I certainly don’t know the answer. But in a world where the hegemony of large news corporations is increasingly challenged, the issue of maintaining trust as a way to maintain audience is critical.

And, I suspect, if you find a way to crack the hardest nut of trust and environmental reporting, then you have probably struck gold.

What I’m going to do with the Flickr feedback

As the flow of comments has started to slow on the Flickr post, I thought I’d let you all know what I plan to do next!

Over the next few weeks (after I’ve finished my first assignment), I’ll start collating the comments. I think what has come out from the discussion is going to be applicable to a lot of the other things I wanted to looking at for the website project.

I had just assumed (naively, perhaps) that because people were happy for bloggers to link to their work (as long as they were credited), they would also be happy for a site like The Birmingham Post to link to it too.

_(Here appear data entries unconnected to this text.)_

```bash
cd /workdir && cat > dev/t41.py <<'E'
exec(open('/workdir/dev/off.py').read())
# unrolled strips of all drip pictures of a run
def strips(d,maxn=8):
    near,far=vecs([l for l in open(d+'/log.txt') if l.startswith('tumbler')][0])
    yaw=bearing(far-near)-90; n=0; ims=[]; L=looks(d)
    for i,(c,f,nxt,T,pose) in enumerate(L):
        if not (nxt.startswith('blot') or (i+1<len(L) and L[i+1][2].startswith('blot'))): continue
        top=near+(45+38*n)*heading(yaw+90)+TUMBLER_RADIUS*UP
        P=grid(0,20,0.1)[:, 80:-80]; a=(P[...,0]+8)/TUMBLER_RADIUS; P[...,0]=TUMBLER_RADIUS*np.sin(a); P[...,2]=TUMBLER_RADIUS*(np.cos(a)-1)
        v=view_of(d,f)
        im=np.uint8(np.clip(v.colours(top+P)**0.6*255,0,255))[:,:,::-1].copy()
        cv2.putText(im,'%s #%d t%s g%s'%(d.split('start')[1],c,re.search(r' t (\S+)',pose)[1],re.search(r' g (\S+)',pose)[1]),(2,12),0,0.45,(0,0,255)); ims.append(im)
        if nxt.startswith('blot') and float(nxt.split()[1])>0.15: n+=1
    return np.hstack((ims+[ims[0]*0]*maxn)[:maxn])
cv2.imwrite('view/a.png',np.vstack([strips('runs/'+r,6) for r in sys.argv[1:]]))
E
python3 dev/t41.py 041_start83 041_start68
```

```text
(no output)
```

This, however, doesn’t seem to be completely the case. Most of the concern seems to come from the belief that – as we are a commercial publishing operation – any and all the material we link to on the web must be paid for.

I can understand that point, but I think the distinction between commercial and non-commercial spaces on the Internet needs to be looked at in more detail. Not that I’m going to do that right here and now – the comments have given me way too much to mull over!

In my head, I saw The Birmingham Post website as a place to go for news and opinion, but also as a (sorry to use this word) gateway to Brum’s professional and creative communities on the web. I still see it that way, but I now realise I need to look at how I’m going to do that in more depth.

But please keep the comments coming in, I really want to get to grips with this.

Today and the Internet

I’ve just heard the oddest piece on Radio 4’s Today programme. [Edit: According to Martin Stabe, it was by a media commentator called Steve Hewlett, which explains a lot. You can listen again.]

I think it was supposed to be a news report but, uncharacteristically of Today, it made absolutely no effort to even try and appear objective.

It came across as an appeal, nay a plea, to Radio 4 listeners and BBC executives to support and preserve the station’s current methods of compiling the news agenda.

It looked at the most read stories on the BBC website last year and made the rather obvious point that, just because they were popular, didn’t mean they were the most important stories.

I would have thought BBC executives would have understood that “most read” and “most emailed” stories are more a reflection on the kind of material people will link to on the web, rather than its importance. Don’t they? From this piece it suggests they don’t.

The tone was one of “big bad web” and there was also mention of 4radio, so perhaps it was a rallying cry to try and encourage listeners to stay loyal.

But, to be honest, if Today had an important point to make about the web, I think I missed it.